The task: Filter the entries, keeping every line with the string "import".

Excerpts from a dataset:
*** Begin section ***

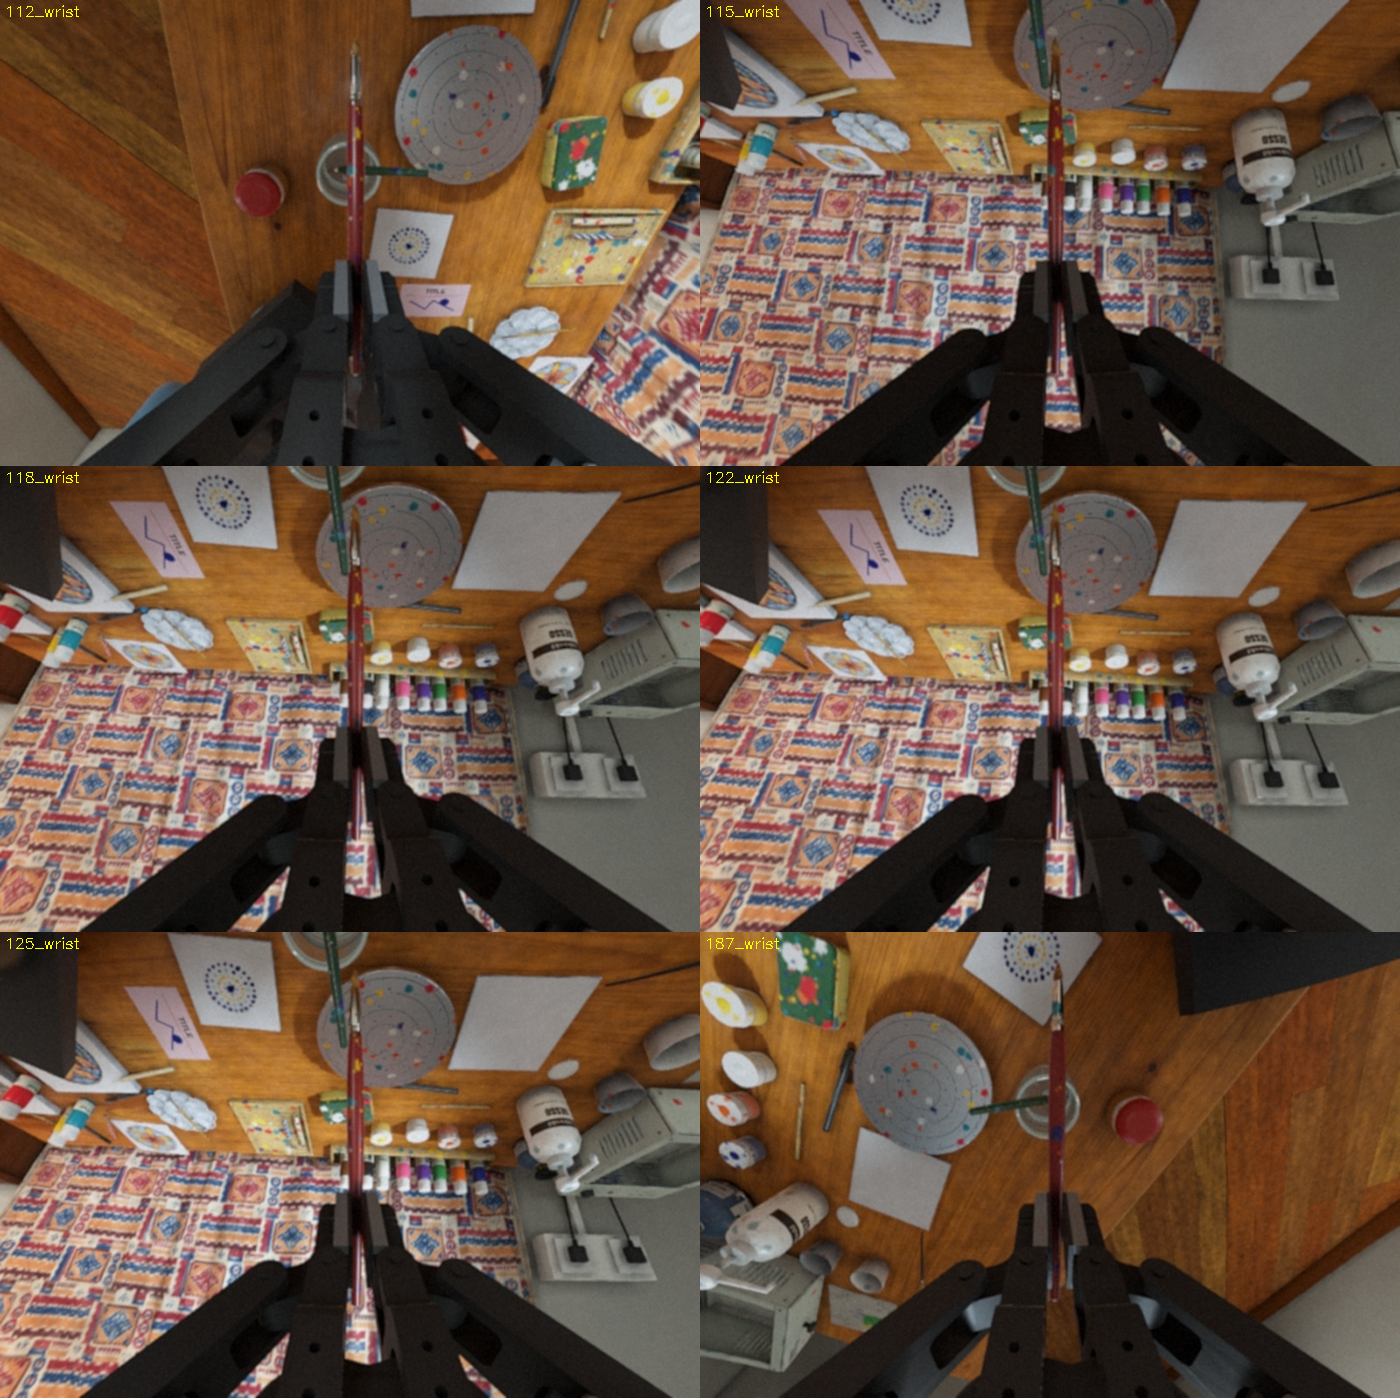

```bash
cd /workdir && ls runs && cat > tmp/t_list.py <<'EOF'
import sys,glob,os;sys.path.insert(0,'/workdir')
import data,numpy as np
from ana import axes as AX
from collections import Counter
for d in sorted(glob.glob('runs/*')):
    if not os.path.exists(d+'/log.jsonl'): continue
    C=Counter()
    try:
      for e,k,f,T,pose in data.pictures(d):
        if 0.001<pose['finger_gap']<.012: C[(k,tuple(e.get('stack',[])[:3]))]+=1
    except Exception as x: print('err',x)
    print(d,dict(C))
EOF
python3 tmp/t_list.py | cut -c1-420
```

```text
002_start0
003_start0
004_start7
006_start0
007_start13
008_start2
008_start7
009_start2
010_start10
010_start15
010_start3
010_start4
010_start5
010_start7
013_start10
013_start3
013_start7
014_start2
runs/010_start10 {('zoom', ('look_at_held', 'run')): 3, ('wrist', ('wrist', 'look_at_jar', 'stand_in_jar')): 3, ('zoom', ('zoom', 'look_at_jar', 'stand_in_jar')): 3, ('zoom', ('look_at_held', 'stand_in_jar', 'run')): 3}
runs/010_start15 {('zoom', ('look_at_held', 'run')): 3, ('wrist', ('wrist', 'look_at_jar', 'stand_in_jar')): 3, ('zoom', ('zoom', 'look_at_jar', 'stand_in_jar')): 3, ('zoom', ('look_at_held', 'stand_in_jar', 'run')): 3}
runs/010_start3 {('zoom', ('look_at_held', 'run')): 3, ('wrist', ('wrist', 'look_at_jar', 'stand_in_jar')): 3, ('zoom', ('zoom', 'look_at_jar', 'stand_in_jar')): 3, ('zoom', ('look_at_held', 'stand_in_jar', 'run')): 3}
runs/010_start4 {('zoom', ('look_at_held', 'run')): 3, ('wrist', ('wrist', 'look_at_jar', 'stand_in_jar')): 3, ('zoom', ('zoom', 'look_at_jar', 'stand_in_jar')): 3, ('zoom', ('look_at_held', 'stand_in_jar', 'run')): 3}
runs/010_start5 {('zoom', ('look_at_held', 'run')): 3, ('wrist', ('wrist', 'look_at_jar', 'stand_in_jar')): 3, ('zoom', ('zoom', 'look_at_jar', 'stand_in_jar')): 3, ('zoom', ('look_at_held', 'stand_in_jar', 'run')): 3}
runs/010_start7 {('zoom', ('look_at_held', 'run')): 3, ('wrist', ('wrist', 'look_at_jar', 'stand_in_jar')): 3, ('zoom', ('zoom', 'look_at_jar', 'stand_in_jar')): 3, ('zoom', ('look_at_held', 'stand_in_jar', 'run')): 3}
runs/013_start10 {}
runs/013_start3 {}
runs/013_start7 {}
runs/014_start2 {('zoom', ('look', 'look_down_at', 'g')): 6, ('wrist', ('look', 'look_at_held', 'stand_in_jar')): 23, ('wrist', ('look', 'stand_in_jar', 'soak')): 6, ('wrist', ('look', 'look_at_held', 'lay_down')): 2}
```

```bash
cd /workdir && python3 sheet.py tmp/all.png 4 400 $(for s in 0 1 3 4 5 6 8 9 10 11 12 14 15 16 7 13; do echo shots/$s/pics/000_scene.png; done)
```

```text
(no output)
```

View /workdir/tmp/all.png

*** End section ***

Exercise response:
import sys,glob,os;sys.path.insert(0,'/workdir')
import data,numpy as np
from ana import axes as AX
from collections import Counter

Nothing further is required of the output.